PLangRec is a system designed to recognize the programming language of a source code excerpt. It utilizes a character-level deep learning model to predict the language of individual code lines, combined with a stacking ensemble meta-model that leverages the single-line predictions to identify the language from multiple lines of code. Our evaluation shows that PLangRec outperforms state-of-the-art systems for language recognition.
PLangRec is provided as a Python desktop application, web API and web application.
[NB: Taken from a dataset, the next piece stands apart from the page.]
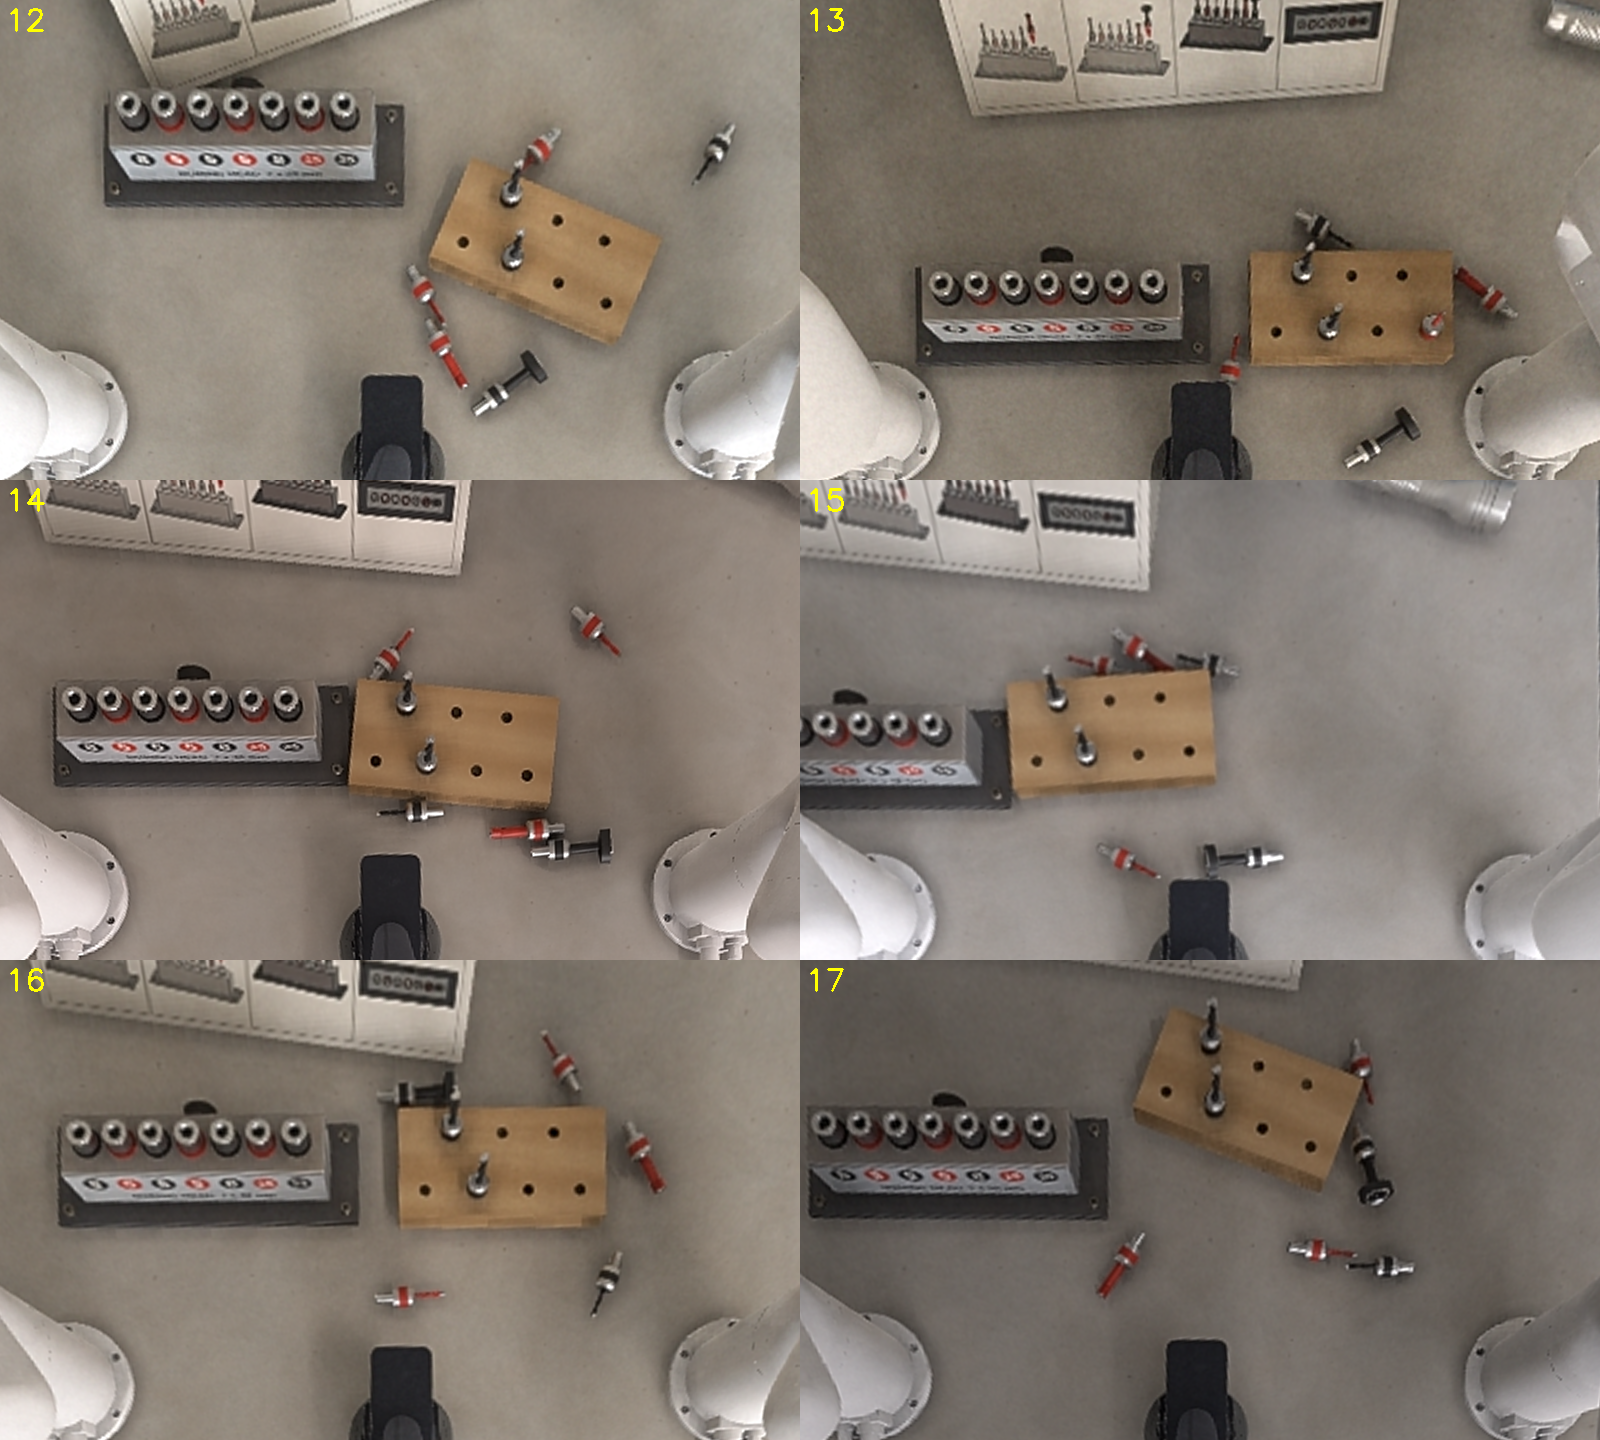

Make sure you have Python installed. Then, install all the required packages:
pip install -r requirements.txt --upgrade
Download both the both common
and the desktop
folders. They must be
subdirectories of the same parent directory (the must be sibling directories).
Finally, run the PLangRec desktop application as a Python program. The model and meta-model will be downloaded from the Internet, so the first execution may take minutes (be patient):
cd desktop-app
python main.py
For a more detailed description of the desktop Python application, please read desktop application.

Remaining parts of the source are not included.